Be different.Be intentional..png

Are you tired of bad friends? Are you tired of feeling like you are competing against a cell phone for someone’s attention?

I’ve had a few conversations over the last week or so with family and a close friend about intentionality.

In this 21st century culture, social media and electronics are stealing away our ability to participate in healthy, raw conversations. My husband and I often find ourselves having a difficult time making friends with people our own ages, because so many people in their 20s (and let’s not even talk about teenagers these days) do not know how to be good friends! We more often find ourselves striking conversations with couples twice our age because they actually know how to speak!

You might think that I am being a little dramatic, but hear me out….

Have you ever had a conversation with a millennial and found yourself looking up words or phrases they used just to understand their conversations? In an attempt to seem relevant, these young people throw around silly, made up words and as a result, isolate others and leave a distasteful layer of unprofessionalism.

Have you ever spent time next to a millennial but never made eye contact because his or her face was glued to a phone?

Why have we formed a society that is uncomfortable with spontaneous conversation? Although I was not alive back then, I can tell from looking at older generations that people weren’t always like this. People would talk to strangers. People would reach out and help someone in need. People valued friendships more than followers on instagram.

I do not like the way that society is heading. I am technically part of the millennial generation, but I do not identify with it.

Can we also talk about friendships? 

I have found that a lot of people these days do. not. know. how. to. be. good. friends.

I’m not saying that I am perfect, because I definitely AM NOT. At times, I find myself guilty of falling into these categories below. I try to keep up with friends. I try to invite them over and spend intentional time with them.

But we live in a ME culture. We want to talk about ourselves. We want our best interests to prevail. We don’t think about others as often as we should.

My husband and I are so frustrated with our generation because when we finally do strike up a conversation with someone in their 20s, the conversation is totally, 100% about them. Nobody asks us how we are doing. Nobody asks for prayer on someone else’s behalf….It is just very sad.

People also seem to give up on friendships a lot easier these days. Oh, did you move away? (Guess we can’t be friends anymore). Cool, you got married! (Well, there goes that friendship).
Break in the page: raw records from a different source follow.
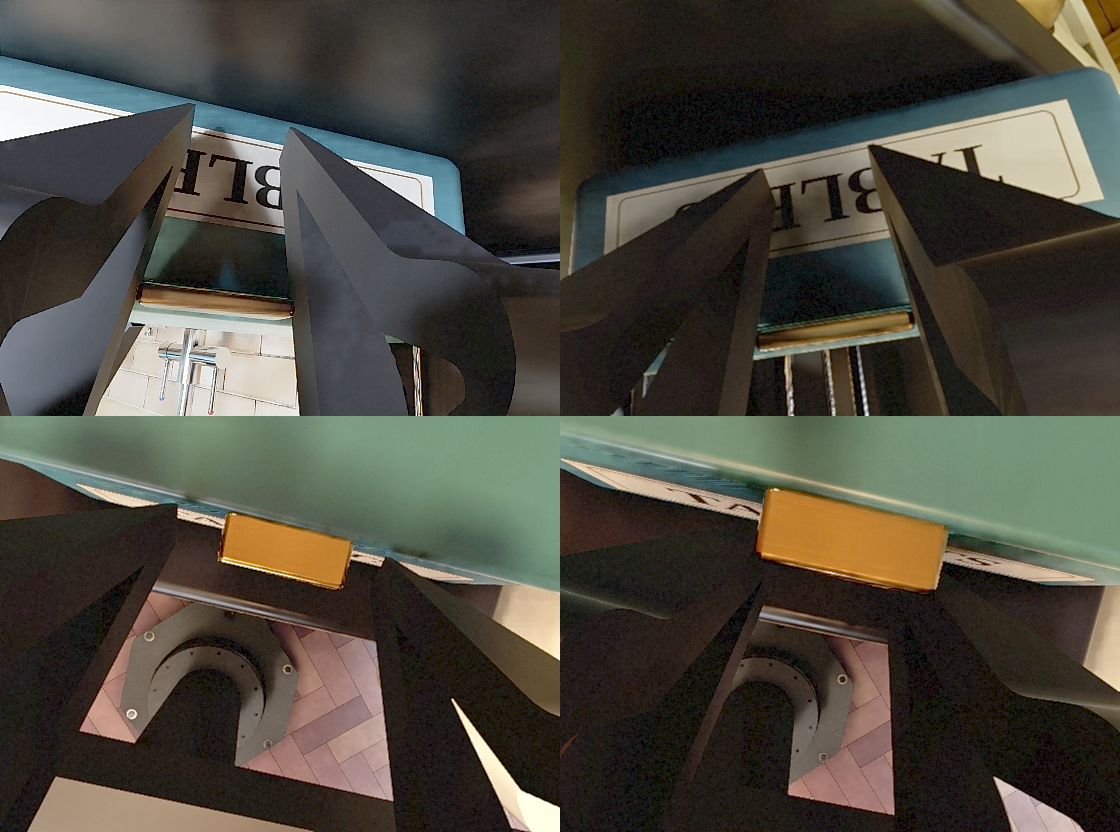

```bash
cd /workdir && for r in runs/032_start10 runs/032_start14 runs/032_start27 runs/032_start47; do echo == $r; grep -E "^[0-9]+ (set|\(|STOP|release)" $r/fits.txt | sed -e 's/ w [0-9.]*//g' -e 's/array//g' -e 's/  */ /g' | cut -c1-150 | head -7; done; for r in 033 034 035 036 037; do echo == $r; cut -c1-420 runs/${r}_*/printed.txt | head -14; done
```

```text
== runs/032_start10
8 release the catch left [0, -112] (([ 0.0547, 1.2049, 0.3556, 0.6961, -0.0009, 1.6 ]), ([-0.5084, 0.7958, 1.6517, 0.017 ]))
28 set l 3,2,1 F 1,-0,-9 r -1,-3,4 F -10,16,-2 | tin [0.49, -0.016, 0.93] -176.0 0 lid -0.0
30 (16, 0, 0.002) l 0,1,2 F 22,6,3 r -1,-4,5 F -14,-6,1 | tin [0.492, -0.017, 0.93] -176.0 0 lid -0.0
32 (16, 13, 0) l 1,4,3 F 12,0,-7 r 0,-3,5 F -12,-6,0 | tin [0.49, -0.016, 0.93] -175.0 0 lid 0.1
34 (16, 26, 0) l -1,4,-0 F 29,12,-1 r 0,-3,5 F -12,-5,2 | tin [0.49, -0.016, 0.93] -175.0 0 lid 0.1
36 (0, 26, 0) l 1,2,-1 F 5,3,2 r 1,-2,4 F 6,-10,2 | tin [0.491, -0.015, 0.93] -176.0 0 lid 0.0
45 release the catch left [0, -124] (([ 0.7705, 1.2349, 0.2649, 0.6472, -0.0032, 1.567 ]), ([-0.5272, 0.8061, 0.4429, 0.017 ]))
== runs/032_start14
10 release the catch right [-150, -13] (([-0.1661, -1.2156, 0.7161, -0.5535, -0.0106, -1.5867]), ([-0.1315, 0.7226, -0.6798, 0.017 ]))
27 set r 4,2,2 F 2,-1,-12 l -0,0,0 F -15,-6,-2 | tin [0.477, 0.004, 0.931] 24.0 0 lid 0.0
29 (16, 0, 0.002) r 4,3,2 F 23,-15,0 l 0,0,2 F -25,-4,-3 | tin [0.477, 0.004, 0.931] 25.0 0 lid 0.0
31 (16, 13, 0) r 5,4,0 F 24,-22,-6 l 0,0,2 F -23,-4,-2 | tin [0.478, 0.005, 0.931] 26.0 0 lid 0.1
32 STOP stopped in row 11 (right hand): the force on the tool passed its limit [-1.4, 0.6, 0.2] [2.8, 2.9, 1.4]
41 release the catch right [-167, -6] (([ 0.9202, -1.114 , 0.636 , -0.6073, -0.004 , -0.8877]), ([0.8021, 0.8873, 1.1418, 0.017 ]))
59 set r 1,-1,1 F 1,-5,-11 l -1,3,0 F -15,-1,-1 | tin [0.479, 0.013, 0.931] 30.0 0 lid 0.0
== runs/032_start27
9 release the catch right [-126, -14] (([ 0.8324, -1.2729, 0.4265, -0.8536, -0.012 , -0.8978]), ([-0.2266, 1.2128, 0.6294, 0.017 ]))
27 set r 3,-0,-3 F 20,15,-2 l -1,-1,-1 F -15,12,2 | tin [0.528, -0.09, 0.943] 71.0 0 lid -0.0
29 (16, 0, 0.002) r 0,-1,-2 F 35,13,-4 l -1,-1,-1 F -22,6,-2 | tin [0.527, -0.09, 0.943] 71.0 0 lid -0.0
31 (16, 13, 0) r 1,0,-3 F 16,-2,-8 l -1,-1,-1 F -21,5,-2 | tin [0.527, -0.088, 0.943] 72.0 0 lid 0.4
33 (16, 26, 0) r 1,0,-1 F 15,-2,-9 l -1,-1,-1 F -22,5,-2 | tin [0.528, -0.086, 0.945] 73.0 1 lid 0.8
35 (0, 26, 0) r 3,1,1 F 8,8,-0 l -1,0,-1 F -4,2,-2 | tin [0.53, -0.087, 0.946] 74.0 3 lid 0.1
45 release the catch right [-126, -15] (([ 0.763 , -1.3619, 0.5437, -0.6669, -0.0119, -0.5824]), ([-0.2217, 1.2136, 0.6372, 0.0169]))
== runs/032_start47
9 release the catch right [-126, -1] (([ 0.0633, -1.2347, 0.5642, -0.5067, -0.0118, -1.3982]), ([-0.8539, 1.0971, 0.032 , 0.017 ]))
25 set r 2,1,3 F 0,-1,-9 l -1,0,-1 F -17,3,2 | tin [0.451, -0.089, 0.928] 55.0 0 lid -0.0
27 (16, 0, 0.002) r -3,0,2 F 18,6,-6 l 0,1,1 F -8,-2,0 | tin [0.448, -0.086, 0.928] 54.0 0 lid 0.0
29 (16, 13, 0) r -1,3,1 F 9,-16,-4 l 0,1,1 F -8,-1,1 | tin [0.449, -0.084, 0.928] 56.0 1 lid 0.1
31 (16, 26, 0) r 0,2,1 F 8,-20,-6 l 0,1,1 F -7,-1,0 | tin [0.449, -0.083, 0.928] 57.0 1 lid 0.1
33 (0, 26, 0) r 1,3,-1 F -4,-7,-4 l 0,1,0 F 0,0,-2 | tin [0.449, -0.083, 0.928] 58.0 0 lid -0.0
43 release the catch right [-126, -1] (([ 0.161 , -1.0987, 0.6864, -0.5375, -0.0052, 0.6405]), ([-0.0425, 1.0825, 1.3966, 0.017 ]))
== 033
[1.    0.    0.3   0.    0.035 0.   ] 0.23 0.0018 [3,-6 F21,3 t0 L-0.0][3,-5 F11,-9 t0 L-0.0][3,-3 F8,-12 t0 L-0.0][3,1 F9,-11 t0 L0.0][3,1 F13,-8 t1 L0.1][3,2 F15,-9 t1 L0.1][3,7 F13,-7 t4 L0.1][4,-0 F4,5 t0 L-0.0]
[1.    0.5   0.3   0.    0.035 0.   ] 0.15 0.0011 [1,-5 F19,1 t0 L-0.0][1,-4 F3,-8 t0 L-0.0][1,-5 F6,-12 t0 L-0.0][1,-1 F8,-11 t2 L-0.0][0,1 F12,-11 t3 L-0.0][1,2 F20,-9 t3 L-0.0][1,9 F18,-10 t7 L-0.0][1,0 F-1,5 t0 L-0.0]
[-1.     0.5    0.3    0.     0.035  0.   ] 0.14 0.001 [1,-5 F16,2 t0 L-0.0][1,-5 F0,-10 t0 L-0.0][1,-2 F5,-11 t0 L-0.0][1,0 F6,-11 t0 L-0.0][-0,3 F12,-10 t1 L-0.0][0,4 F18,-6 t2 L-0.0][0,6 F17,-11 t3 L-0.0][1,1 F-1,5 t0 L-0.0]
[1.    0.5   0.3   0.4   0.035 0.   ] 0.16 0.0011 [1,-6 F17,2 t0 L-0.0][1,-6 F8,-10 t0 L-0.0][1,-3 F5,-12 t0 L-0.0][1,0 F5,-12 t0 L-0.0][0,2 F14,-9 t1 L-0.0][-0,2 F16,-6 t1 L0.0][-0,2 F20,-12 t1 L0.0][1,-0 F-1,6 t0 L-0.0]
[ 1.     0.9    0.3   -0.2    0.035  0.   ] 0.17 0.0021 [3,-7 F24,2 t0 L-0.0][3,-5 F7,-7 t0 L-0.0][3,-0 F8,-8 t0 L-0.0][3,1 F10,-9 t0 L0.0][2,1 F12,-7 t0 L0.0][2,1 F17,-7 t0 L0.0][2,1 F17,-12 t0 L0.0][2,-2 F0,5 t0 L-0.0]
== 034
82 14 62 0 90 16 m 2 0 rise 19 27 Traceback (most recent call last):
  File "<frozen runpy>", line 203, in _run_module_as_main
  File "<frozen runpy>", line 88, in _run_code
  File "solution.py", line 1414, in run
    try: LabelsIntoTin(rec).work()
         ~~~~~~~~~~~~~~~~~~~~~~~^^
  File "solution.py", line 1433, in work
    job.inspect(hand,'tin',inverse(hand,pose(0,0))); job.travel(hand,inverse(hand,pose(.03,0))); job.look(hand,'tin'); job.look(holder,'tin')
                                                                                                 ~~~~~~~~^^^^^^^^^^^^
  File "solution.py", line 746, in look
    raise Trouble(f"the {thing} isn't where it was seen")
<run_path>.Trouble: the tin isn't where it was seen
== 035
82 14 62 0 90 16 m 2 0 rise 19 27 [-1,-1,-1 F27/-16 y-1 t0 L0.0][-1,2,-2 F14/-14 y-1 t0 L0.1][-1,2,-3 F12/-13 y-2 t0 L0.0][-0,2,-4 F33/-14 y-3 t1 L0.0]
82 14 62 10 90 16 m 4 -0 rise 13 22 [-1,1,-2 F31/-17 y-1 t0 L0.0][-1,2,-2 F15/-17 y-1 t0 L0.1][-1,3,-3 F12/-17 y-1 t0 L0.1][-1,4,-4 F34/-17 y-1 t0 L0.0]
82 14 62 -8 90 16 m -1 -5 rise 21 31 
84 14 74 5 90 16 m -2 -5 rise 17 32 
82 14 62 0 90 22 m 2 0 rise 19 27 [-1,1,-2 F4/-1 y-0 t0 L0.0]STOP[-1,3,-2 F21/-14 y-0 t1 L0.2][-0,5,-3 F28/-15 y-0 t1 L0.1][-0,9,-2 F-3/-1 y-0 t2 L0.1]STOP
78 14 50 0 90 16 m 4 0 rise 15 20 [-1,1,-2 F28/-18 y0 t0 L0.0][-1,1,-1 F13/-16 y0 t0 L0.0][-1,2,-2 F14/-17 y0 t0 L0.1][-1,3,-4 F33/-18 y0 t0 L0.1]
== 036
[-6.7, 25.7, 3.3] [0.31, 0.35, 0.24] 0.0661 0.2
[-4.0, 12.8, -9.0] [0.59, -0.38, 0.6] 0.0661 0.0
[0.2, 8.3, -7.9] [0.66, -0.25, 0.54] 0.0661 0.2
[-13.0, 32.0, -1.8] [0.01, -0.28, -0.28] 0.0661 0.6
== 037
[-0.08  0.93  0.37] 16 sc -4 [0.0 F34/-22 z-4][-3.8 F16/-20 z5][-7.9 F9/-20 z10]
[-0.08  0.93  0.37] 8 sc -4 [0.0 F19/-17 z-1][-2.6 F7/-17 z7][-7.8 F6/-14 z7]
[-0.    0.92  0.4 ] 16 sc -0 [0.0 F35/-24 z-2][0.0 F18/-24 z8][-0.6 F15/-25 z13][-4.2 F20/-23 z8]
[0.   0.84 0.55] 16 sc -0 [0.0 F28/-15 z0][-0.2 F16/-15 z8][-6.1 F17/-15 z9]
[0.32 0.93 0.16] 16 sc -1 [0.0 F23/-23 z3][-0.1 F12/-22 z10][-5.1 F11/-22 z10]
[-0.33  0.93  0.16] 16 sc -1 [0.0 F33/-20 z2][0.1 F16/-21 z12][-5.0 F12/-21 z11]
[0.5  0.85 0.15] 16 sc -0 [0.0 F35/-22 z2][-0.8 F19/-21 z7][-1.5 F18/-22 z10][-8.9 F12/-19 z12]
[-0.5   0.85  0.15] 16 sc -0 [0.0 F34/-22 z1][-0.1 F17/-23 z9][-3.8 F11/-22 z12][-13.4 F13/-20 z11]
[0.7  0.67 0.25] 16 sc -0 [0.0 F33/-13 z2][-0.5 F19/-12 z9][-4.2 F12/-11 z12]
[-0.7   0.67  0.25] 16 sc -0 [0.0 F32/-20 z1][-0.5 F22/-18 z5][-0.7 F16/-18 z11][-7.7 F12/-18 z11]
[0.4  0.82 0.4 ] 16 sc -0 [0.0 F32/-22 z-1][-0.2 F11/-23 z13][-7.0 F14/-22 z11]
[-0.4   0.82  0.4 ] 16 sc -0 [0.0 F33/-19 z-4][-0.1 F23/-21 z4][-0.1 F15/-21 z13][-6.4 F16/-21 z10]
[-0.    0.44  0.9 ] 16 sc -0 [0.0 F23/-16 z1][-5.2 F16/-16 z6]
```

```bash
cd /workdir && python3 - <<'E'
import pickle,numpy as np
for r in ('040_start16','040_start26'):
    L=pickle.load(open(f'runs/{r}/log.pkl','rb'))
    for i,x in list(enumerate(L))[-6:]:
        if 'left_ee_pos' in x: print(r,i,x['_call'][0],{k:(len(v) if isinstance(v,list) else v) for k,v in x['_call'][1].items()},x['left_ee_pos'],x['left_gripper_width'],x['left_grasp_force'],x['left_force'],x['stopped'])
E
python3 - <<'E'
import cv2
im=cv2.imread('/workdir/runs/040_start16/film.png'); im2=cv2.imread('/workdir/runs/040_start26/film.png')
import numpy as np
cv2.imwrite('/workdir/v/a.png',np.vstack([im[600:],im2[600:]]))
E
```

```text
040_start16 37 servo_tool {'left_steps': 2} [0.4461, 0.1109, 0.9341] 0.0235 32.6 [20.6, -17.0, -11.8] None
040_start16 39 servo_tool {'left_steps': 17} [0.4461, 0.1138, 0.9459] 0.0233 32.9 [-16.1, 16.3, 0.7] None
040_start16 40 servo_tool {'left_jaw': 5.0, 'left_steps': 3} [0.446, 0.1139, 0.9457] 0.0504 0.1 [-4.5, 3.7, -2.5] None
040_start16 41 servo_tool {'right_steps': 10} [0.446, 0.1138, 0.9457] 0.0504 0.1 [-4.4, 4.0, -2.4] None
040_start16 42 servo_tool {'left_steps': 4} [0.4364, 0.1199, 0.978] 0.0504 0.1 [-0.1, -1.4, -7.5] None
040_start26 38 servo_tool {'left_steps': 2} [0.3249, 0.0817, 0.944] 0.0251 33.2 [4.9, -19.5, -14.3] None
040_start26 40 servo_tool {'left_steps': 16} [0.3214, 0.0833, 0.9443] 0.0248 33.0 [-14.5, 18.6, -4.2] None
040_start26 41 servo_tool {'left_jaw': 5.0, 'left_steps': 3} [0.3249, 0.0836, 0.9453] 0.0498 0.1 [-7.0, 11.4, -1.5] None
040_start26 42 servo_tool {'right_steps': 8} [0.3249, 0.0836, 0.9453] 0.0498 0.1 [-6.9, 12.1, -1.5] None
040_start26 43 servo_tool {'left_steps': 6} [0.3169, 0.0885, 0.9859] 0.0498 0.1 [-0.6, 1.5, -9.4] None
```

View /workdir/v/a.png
Oh congrats! You’re having a baby! (I’m never talking to them again). Wait, you hate *insert political idea here*? (Unfriend). We had an argument 2 years ago? (well crap, I could never get over that…)

Am I the only one who feels this way sometimes?

I feel like our generation is so lazy about relationships. We find dates on our phones and get asked out over a text message (yuck). Social media has made it so easy to skip difficult conversations and not make any effort to reach out to old friends. Heck, we’re keeping up with each other on facebook, so everything must be okay!

Granted, there are still a few people out there that do seem to know how to be decent human beings when it comes to friendships (I’m not pointing at the homeschoolers, I’m not pointing at the homeschoolers….who am I kidding…yes I am…we rock, y’all!). 

This post is kind of all over the place, but I’ve just been feeling very frustrated with our culture. I’ve seen a few friends slowly disappear during different stages of my life and it is sad. The only thing that makes me feel a little better is that I know that I did my best to keep those friendships alive as long as I could. But we can only give so much of ourselves while the other party gives nothing, amen?

So my challenge for millennials is to STEP IT UP. Be different. Be intentional. Make time for your friends. Try to stay in touch with old friends. Try to branch out and make new friends! Have a conversation with someone else, and try not to talk about yourself. Listen. Love. Learn.

At this point, I don’t know if we can turn this train wreck around. My hope is that the real MVPs out there raise up their children to act with respect. Stay away from the internet. Play outside. Fight it out and make up. We might not be able to fix this problem, but we can make a difference in our little circles of the world.

Can y’all relate to this? Can any older wiser people pitch in and offer their view on this downfall? And if you are one of those people that keeps reaching out to others without a return on your investment, keep it up! Pat yourself on your back, because you’re a rockstar.

I leave you with a relevant song from Ben Rector. My husband and I saw him in concert recently and it was awesome.



  1. I can definitely related – I feel like I’m constantly fluctuating between being super motivated to invite friends to get together, to being totally discouraged when no one makes the same effort in return. Even though I totally love being the inviter, and I enjoy spending intentional time with others, it’s really hard to feel like I’m the only person in a friendship who’s trying.
    I guess the main thing I need to work on is focusing on my own actions, and not get so caught up in worrying about what others think/do.